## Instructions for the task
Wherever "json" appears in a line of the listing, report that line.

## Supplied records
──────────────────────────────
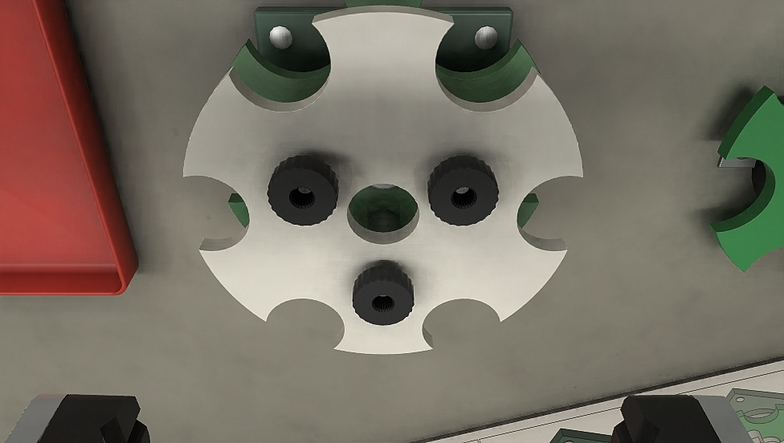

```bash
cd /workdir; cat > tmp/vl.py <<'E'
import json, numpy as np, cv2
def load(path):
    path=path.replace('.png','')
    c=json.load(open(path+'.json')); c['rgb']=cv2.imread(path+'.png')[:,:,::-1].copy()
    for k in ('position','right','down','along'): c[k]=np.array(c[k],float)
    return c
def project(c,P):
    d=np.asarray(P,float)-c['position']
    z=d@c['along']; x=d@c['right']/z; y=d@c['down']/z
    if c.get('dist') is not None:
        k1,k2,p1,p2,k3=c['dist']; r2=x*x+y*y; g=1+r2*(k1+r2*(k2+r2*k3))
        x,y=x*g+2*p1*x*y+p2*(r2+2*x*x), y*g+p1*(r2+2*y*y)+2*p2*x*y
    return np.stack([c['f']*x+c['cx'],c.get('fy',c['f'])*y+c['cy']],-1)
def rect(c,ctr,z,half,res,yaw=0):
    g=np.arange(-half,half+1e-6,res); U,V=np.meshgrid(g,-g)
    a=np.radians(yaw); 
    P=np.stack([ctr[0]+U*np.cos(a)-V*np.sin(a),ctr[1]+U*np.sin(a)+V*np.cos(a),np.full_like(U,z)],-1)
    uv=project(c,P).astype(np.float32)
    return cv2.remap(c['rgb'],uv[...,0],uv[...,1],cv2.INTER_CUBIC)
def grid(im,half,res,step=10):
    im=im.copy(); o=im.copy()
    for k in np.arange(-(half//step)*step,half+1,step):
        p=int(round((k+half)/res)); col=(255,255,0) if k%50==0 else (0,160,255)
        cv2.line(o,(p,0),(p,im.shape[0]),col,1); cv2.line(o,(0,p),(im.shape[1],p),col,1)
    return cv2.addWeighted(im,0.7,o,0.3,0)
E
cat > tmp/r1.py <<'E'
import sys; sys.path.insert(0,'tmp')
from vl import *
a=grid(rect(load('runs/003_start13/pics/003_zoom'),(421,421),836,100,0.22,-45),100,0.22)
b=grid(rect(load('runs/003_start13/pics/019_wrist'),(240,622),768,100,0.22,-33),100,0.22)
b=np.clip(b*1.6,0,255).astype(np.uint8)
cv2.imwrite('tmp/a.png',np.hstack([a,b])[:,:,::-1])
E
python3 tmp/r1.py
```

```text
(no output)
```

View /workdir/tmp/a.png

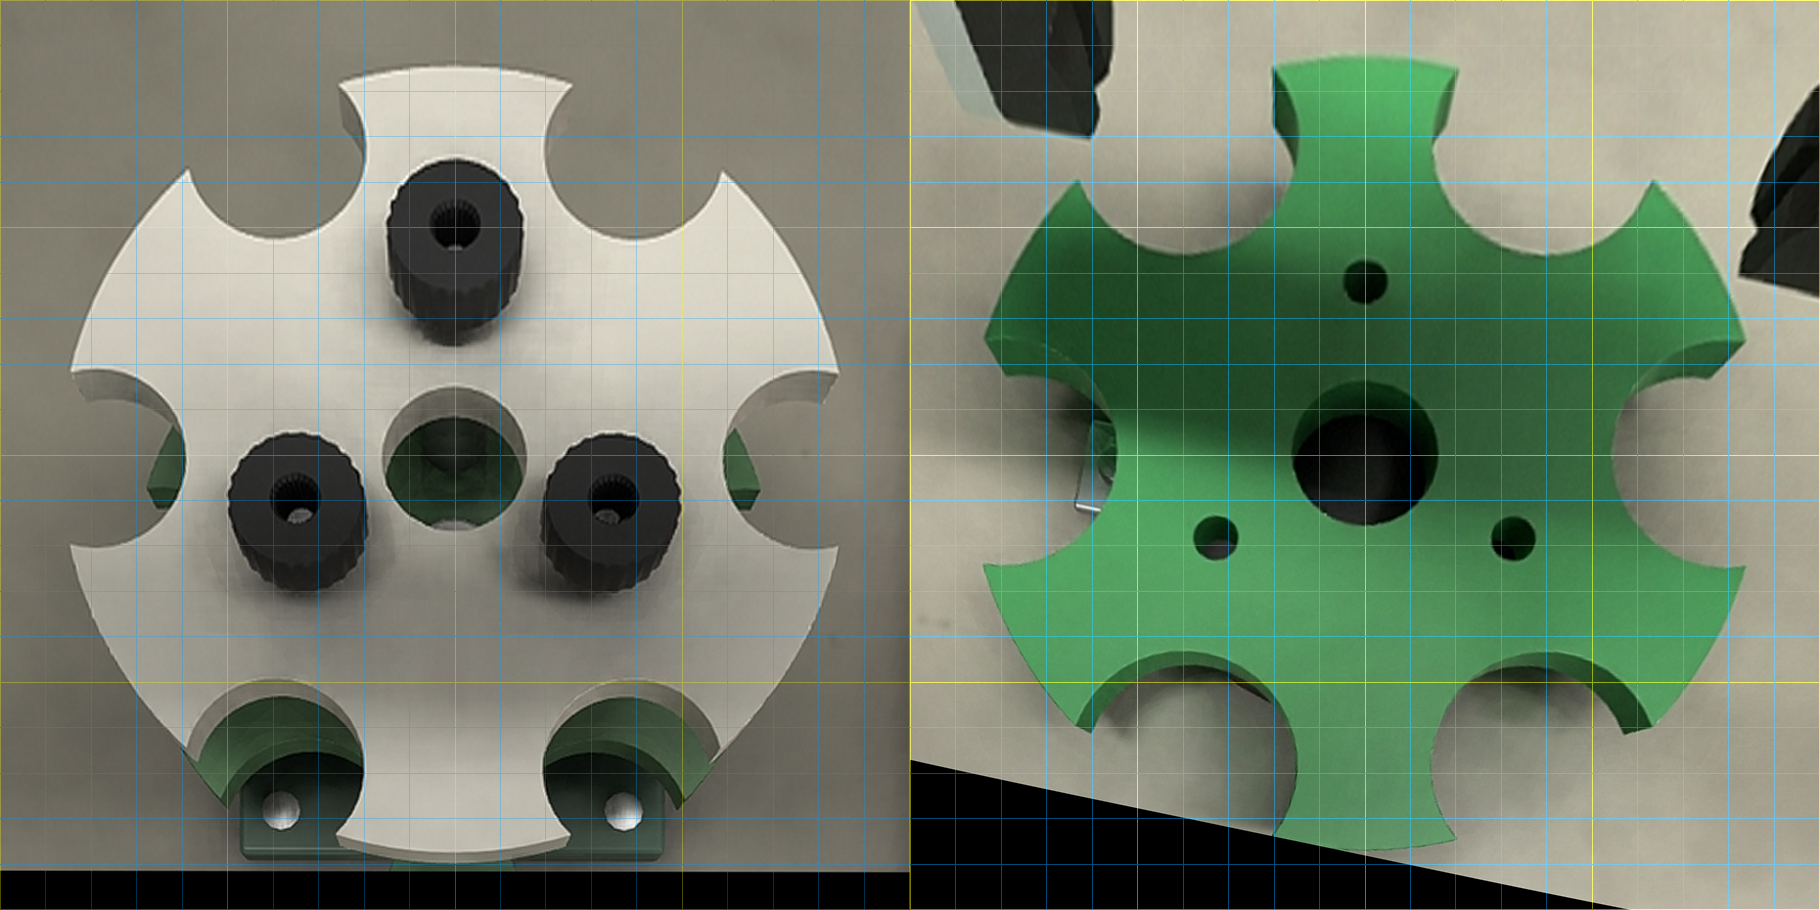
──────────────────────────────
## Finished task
import json, numpy as np, cv2
    c=json.load(open(path+'.json')); c['rgb']=cv2.imread(path+'.png')[:,:,::-1].copy()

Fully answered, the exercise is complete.